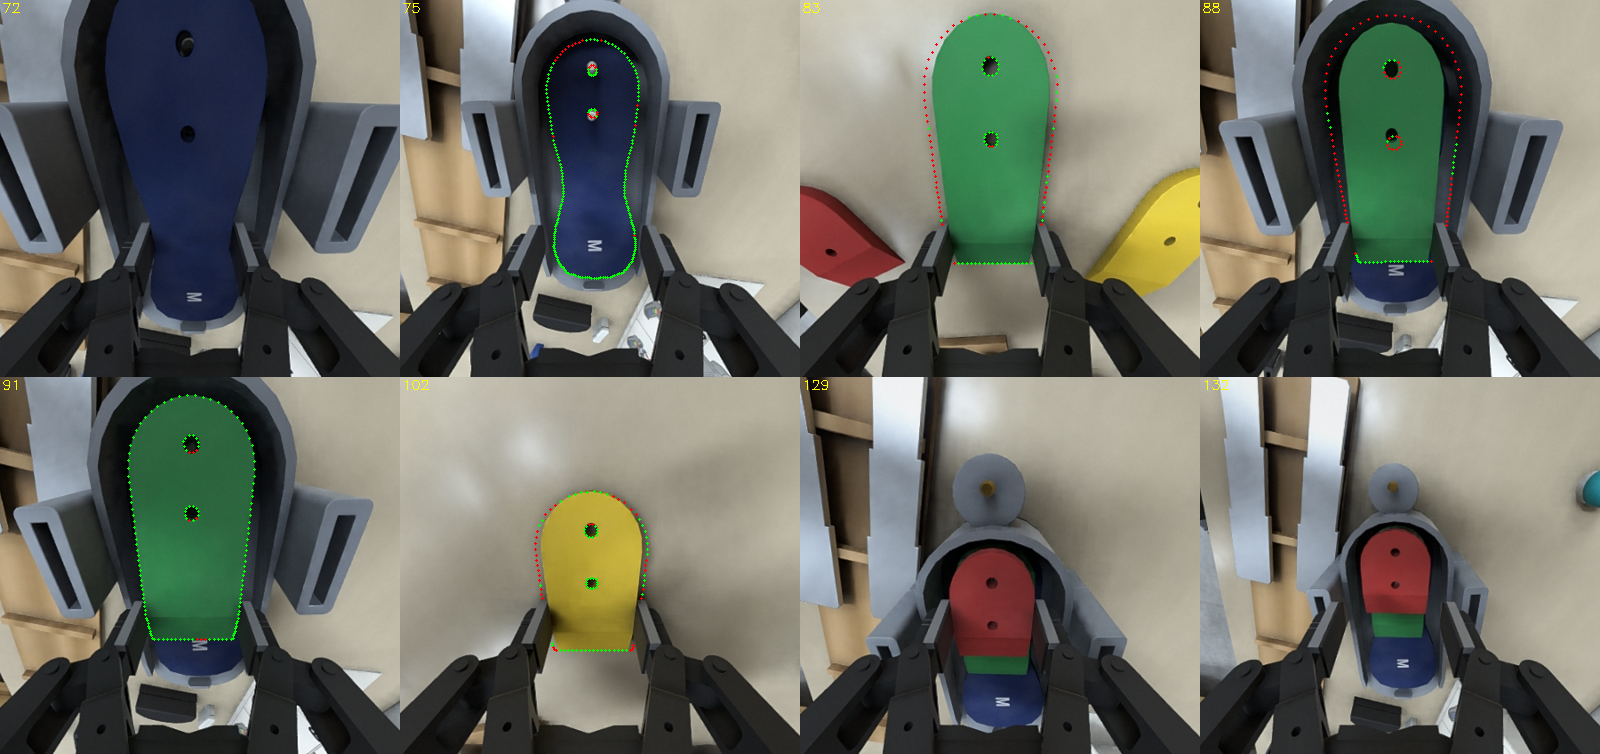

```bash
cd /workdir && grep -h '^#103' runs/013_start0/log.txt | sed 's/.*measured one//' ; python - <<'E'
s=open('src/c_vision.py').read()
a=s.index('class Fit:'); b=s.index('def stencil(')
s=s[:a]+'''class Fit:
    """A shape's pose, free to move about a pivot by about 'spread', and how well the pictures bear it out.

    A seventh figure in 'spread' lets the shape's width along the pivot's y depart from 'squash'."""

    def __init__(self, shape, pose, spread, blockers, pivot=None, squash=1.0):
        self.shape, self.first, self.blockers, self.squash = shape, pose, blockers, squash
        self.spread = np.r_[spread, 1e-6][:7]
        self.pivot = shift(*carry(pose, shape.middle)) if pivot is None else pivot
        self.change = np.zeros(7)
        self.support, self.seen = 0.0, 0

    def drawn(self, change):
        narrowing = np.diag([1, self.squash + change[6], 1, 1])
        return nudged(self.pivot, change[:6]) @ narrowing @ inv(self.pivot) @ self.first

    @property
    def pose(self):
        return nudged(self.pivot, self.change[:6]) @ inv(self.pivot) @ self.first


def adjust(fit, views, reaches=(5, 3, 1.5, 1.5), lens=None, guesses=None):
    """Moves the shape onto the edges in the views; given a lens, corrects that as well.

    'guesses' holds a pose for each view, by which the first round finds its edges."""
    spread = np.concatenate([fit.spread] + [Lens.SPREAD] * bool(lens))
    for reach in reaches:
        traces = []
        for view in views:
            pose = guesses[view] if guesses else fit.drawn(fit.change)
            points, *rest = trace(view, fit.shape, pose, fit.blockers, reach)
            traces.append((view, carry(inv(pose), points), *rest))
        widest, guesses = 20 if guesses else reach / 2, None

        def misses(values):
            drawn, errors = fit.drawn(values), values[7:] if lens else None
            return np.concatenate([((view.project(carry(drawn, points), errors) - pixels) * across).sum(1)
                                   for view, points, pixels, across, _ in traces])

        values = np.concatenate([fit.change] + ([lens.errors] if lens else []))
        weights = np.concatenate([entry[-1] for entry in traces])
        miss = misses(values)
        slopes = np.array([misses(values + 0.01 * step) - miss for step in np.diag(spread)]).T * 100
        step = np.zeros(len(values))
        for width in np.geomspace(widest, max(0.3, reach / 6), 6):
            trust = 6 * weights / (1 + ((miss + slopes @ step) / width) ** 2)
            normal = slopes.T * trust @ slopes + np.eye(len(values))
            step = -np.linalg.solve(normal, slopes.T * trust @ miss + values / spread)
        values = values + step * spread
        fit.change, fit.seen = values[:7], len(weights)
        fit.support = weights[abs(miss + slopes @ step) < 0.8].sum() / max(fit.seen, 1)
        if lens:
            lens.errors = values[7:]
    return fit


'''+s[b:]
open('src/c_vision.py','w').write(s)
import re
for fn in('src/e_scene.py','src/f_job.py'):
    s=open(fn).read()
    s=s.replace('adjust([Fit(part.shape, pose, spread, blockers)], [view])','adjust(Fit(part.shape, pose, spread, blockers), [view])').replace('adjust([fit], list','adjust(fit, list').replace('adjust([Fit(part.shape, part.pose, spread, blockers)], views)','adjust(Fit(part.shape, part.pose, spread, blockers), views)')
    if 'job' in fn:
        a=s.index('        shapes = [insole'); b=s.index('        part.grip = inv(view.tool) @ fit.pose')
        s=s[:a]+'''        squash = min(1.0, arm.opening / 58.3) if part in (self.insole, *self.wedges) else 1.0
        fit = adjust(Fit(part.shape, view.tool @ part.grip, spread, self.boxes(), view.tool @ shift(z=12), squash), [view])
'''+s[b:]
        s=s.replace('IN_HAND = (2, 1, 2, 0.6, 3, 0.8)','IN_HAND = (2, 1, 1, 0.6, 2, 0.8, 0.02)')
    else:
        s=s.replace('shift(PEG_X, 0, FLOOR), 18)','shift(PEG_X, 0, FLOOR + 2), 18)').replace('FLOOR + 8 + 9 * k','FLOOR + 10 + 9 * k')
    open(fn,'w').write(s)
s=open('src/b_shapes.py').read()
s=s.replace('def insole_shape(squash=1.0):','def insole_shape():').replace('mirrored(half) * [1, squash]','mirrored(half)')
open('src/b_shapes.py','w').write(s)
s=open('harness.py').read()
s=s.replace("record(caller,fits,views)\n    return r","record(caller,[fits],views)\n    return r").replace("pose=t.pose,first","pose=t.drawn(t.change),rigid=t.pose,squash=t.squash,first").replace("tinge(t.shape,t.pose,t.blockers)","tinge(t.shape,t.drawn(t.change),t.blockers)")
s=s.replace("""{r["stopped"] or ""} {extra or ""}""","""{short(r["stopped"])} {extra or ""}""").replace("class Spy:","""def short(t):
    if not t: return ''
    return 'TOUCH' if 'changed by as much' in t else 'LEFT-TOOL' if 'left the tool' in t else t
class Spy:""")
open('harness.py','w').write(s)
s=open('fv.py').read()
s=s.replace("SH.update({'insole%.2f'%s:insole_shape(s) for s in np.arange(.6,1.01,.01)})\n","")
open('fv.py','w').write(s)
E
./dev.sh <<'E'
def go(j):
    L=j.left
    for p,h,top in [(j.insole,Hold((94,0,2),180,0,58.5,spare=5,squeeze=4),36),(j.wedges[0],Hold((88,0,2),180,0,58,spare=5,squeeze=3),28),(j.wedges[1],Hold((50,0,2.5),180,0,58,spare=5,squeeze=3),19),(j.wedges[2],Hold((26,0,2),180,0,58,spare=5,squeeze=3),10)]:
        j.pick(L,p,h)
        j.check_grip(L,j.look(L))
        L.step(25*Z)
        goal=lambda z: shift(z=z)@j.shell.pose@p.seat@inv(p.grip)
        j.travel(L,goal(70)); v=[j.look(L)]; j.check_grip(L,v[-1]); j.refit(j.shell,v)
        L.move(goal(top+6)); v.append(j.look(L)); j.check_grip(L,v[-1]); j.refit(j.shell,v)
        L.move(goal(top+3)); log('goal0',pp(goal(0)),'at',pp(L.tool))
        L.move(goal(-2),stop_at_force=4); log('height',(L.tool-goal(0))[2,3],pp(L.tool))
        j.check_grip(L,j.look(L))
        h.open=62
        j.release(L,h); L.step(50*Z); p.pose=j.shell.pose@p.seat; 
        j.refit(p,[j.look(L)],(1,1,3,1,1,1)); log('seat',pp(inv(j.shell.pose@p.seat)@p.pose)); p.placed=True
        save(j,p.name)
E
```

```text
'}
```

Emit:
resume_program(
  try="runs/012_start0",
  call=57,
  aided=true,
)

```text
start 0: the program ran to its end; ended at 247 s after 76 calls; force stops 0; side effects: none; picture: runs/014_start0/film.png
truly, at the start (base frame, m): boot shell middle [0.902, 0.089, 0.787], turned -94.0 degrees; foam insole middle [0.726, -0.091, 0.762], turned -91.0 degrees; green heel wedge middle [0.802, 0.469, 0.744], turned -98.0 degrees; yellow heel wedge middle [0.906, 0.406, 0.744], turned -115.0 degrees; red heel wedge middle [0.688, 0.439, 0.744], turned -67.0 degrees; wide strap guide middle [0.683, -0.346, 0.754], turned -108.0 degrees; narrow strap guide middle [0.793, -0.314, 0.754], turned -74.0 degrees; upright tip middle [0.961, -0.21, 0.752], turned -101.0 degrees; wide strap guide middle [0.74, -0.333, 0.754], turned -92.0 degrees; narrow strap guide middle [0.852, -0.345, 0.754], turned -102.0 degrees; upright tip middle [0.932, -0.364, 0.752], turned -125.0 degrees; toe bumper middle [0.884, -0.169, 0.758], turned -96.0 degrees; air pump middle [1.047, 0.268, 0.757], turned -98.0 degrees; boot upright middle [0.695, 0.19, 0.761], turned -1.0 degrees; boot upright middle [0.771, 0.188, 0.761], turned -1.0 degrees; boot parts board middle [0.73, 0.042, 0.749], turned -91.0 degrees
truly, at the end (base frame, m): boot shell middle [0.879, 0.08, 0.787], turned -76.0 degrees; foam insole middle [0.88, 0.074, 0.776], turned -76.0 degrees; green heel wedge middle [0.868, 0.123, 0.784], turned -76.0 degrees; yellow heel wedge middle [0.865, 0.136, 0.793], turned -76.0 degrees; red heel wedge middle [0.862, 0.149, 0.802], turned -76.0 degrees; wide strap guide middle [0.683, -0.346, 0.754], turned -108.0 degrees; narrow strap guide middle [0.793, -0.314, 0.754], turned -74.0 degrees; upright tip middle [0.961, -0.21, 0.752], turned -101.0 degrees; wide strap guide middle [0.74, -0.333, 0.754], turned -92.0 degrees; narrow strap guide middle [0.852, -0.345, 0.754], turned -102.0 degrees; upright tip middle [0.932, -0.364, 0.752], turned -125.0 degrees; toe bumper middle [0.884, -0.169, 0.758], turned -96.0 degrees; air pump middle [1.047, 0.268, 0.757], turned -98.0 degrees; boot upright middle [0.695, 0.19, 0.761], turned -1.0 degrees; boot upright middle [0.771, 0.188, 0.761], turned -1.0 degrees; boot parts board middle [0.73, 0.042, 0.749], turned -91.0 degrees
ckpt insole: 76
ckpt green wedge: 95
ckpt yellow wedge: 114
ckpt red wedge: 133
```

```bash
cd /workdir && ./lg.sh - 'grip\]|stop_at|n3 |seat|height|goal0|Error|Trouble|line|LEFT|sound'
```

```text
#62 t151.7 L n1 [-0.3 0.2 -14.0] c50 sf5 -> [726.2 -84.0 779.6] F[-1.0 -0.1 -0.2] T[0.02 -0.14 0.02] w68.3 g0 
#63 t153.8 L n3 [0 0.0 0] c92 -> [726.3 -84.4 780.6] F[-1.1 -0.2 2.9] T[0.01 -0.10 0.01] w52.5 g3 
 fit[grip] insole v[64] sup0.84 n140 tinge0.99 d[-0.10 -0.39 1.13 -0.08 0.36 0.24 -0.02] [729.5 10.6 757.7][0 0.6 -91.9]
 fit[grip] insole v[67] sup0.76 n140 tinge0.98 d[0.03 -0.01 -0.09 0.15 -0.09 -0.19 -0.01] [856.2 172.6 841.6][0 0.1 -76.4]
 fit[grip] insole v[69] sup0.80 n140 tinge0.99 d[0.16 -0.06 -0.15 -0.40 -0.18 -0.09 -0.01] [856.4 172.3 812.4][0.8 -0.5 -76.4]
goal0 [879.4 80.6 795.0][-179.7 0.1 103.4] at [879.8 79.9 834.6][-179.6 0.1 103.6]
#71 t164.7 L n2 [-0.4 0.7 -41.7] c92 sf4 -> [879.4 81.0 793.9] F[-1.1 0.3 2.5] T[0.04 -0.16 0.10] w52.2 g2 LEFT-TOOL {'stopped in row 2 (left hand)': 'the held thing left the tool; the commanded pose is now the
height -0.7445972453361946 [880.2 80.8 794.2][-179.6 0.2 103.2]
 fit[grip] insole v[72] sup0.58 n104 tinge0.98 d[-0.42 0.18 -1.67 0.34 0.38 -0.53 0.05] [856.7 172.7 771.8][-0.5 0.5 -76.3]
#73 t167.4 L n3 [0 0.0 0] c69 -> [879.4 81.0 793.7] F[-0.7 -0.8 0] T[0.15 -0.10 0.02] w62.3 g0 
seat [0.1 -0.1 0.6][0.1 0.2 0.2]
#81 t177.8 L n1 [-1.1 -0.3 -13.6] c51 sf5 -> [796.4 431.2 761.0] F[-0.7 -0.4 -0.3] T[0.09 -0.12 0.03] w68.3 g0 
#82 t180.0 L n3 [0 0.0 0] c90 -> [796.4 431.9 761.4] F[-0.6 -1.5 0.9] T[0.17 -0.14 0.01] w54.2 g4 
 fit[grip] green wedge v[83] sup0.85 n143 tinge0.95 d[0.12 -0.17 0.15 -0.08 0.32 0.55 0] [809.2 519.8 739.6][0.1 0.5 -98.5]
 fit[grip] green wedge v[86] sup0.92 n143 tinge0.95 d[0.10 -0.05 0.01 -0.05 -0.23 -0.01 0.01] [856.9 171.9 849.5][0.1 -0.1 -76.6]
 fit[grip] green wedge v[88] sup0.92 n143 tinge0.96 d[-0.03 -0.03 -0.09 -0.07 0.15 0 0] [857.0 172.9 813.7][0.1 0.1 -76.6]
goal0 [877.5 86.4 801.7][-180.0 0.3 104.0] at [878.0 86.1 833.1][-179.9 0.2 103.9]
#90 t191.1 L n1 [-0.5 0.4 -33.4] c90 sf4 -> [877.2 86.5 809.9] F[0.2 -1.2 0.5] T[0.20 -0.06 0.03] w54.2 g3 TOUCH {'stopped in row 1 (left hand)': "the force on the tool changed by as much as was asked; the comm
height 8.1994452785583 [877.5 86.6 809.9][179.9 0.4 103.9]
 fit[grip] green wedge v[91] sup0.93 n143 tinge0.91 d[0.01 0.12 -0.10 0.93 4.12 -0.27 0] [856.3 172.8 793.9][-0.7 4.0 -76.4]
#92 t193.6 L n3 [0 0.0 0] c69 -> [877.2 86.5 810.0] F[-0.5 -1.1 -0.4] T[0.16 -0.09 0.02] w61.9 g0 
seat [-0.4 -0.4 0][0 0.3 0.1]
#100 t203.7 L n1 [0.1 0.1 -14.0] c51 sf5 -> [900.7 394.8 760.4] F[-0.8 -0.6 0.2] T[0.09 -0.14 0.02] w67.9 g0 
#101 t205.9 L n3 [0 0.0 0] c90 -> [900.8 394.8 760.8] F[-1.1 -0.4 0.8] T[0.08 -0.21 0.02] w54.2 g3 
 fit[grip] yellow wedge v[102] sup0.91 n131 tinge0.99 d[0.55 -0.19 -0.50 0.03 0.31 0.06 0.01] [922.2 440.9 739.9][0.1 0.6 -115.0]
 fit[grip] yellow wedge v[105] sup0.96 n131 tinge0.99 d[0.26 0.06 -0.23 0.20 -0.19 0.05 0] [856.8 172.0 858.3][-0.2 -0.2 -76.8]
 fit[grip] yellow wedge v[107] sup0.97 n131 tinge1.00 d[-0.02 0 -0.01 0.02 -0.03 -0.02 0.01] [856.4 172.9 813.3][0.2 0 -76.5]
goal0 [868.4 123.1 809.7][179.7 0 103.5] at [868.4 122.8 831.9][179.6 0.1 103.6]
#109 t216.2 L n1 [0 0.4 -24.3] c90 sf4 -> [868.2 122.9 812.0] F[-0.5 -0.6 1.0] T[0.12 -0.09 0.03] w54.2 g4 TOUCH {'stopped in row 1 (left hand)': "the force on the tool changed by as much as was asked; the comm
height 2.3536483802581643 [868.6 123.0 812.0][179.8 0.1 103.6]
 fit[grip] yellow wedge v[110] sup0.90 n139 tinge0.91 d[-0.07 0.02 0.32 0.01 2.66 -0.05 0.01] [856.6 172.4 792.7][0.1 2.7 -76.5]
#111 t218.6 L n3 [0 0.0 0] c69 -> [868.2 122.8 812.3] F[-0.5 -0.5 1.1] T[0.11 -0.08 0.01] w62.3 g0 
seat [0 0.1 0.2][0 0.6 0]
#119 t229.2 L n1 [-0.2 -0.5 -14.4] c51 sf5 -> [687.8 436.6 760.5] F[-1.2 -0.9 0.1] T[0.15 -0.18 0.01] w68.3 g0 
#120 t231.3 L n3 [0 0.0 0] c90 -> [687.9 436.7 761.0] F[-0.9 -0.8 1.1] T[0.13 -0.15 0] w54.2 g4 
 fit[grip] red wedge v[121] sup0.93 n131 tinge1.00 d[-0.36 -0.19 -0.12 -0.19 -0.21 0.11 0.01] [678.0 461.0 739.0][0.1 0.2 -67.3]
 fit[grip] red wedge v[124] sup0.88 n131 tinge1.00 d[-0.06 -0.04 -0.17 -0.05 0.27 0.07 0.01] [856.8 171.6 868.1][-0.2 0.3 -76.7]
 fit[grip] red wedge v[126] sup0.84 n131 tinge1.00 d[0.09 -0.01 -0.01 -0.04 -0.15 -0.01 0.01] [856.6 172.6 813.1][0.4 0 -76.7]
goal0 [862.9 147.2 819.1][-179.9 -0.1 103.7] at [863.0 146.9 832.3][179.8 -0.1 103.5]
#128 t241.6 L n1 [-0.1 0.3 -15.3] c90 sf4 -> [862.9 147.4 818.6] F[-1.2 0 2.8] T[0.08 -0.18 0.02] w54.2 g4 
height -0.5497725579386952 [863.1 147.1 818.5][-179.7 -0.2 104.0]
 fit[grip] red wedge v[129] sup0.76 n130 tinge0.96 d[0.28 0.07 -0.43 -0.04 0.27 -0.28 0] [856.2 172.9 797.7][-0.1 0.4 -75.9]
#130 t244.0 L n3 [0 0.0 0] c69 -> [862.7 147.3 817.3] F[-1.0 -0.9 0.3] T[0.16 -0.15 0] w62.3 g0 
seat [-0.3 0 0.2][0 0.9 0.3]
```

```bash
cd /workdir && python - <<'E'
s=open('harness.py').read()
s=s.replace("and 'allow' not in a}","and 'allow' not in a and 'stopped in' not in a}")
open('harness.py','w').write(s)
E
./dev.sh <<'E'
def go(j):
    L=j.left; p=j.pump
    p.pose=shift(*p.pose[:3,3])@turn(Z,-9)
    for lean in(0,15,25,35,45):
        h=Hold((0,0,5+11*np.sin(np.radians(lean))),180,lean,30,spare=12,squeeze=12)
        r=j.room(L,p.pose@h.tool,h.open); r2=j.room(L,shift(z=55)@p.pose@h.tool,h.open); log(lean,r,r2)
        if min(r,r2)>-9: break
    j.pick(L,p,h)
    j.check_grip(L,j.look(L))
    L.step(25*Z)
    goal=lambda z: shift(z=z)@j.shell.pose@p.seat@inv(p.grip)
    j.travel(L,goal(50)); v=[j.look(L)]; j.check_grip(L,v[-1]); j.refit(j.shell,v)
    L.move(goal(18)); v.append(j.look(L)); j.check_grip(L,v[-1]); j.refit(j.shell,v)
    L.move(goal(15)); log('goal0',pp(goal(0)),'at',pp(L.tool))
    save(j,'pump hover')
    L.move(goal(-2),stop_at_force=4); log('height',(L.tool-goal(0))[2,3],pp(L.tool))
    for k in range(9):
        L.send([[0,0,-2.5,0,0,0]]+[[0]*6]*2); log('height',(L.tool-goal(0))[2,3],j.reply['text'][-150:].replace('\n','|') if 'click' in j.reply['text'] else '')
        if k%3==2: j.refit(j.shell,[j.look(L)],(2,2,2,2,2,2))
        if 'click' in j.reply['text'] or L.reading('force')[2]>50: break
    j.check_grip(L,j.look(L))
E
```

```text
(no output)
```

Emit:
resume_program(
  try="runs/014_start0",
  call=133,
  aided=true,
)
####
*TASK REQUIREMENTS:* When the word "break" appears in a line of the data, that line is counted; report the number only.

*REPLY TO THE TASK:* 2